洋服のパターン付き本などを見ると、軽く書かれていることが多いですが、結構手間もかかる作業で大事です。
と書いておいて何なのですが、実はケースバイケースできっちり下処理する時と、ある程度だいたい布目が揃えばいいかなという感じでやる時と色々です。
地直しの目的は、これから仕立てる布地の目を揃えて整えること。買ってきたままの布地は、布のタテ(経)糸に対してヨコ(緯)糸が直角である筈なのですが歪んだりしていることが多いんですね。そこを水通ししてある程度縮ませてあげて、整えつつ干し、アイロンがけして直します。
素材によって地直し方法も多様です。今回は超初心者向けの説明ですので一番仕立てのしやすい「天然素材・無地平織りの中肉(シャツやワンピース用の厚み)の布」を例に説明します。布地は2m用意してください。
初心者向けの布は、天然素材=綿・綿麻・麻(リネン・ラミー・ジュート等)の「平織りの無地」素材になります。
化繊素材(ポリエステル)やニットは縫製の技術がいるので、ある程度縫物のキャリアを積んでから挑戦するほうが良いです。
柄物(ストライプ・チェック・プリント布)は柄合わせが必要になります。
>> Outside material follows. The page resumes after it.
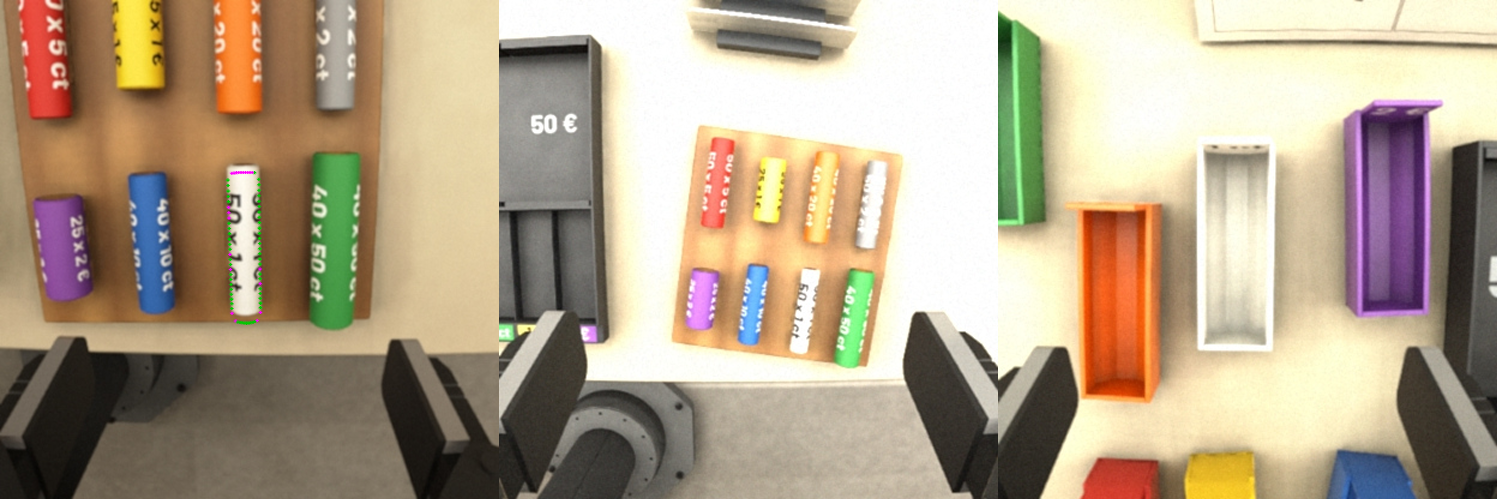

今回は柄合わせに関しては説明を割愛、又別にコラム記事にしますので、無地同様に扱える細かいものを選んで下さい。
ちなみにダブルガーゼは縫製が難しい素材ですので、超初心者にはおすすめしません。ミシンがけに自信がない人は、パリッとして居るタイプの布で服作りを学びましょう。ふにゃふにゃしている素材は縫うのが難しいです。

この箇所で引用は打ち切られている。